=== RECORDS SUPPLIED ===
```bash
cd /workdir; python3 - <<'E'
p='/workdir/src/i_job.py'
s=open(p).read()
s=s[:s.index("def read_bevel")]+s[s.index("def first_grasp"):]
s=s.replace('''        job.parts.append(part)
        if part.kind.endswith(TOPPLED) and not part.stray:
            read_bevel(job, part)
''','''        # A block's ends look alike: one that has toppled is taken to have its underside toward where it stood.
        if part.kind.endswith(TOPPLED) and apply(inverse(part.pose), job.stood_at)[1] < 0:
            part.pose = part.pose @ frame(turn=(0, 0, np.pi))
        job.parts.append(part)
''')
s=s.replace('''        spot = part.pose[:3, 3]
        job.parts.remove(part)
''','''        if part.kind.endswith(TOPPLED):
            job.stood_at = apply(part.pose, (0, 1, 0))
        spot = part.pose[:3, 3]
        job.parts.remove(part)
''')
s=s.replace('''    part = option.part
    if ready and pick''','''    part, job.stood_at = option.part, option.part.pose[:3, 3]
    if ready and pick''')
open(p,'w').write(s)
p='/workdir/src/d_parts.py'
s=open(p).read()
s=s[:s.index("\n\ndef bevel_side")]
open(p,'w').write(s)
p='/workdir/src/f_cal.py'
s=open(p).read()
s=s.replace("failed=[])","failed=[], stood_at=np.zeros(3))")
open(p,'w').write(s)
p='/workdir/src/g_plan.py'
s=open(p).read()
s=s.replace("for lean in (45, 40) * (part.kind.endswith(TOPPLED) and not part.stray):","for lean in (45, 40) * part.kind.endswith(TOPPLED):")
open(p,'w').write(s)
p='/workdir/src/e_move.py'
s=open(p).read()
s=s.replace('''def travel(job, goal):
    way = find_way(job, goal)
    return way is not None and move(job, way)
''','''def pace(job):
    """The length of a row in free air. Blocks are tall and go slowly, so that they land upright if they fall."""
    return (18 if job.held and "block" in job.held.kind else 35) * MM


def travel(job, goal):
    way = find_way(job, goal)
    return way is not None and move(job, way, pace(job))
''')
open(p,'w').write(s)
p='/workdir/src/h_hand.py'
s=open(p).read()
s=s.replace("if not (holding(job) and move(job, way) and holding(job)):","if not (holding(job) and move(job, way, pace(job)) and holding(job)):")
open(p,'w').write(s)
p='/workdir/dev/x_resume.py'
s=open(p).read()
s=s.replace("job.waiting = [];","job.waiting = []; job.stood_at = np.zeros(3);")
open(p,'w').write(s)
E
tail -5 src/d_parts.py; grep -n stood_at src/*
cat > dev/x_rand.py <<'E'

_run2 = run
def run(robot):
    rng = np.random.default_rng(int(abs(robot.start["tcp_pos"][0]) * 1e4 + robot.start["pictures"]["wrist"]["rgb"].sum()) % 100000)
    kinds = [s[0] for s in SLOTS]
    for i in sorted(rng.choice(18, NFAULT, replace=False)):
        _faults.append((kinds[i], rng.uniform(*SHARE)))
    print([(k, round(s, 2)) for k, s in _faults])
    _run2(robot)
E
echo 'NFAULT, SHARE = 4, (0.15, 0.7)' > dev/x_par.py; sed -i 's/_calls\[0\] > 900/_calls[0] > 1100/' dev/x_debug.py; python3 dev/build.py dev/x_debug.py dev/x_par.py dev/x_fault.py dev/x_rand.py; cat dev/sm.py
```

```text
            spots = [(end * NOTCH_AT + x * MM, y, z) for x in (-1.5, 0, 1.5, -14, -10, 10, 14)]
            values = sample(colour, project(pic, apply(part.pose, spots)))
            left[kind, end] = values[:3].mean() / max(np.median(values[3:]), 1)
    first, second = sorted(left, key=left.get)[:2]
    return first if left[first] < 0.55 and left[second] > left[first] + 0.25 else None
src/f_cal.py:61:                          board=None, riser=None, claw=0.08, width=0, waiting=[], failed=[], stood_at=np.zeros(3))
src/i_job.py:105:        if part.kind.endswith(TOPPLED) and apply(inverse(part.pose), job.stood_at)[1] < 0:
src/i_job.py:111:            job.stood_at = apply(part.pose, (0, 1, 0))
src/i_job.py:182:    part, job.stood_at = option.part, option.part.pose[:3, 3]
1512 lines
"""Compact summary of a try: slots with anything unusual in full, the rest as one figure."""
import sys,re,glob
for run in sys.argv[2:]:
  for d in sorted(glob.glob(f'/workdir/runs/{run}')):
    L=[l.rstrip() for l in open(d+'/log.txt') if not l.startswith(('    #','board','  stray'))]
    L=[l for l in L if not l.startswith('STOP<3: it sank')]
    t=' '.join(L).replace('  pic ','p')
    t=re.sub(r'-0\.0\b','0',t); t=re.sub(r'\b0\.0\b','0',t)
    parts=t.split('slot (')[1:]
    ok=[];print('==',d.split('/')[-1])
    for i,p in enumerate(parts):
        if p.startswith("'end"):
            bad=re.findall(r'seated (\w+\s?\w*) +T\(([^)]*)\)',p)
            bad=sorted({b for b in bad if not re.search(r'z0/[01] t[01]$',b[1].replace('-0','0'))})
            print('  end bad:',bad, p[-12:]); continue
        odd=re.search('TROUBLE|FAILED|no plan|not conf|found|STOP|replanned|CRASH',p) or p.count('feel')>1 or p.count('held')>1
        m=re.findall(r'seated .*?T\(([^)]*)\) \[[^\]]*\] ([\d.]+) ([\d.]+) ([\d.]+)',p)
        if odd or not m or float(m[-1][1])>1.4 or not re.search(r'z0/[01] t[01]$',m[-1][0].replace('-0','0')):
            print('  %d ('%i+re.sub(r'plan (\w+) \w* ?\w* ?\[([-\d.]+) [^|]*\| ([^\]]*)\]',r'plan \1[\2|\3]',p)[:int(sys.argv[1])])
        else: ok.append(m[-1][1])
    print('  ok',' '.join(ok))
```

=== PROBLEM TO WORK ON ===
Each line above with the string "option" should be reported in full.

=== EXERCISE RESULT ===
s=s.replace('''    part = option.part
    if ready and pick''','''    part, job.stood_at = option.part, option.part.pose[:3, 3]
src/i_job.py:182:    part, job.stood_at = option.part, option.part.pose[:3, 3]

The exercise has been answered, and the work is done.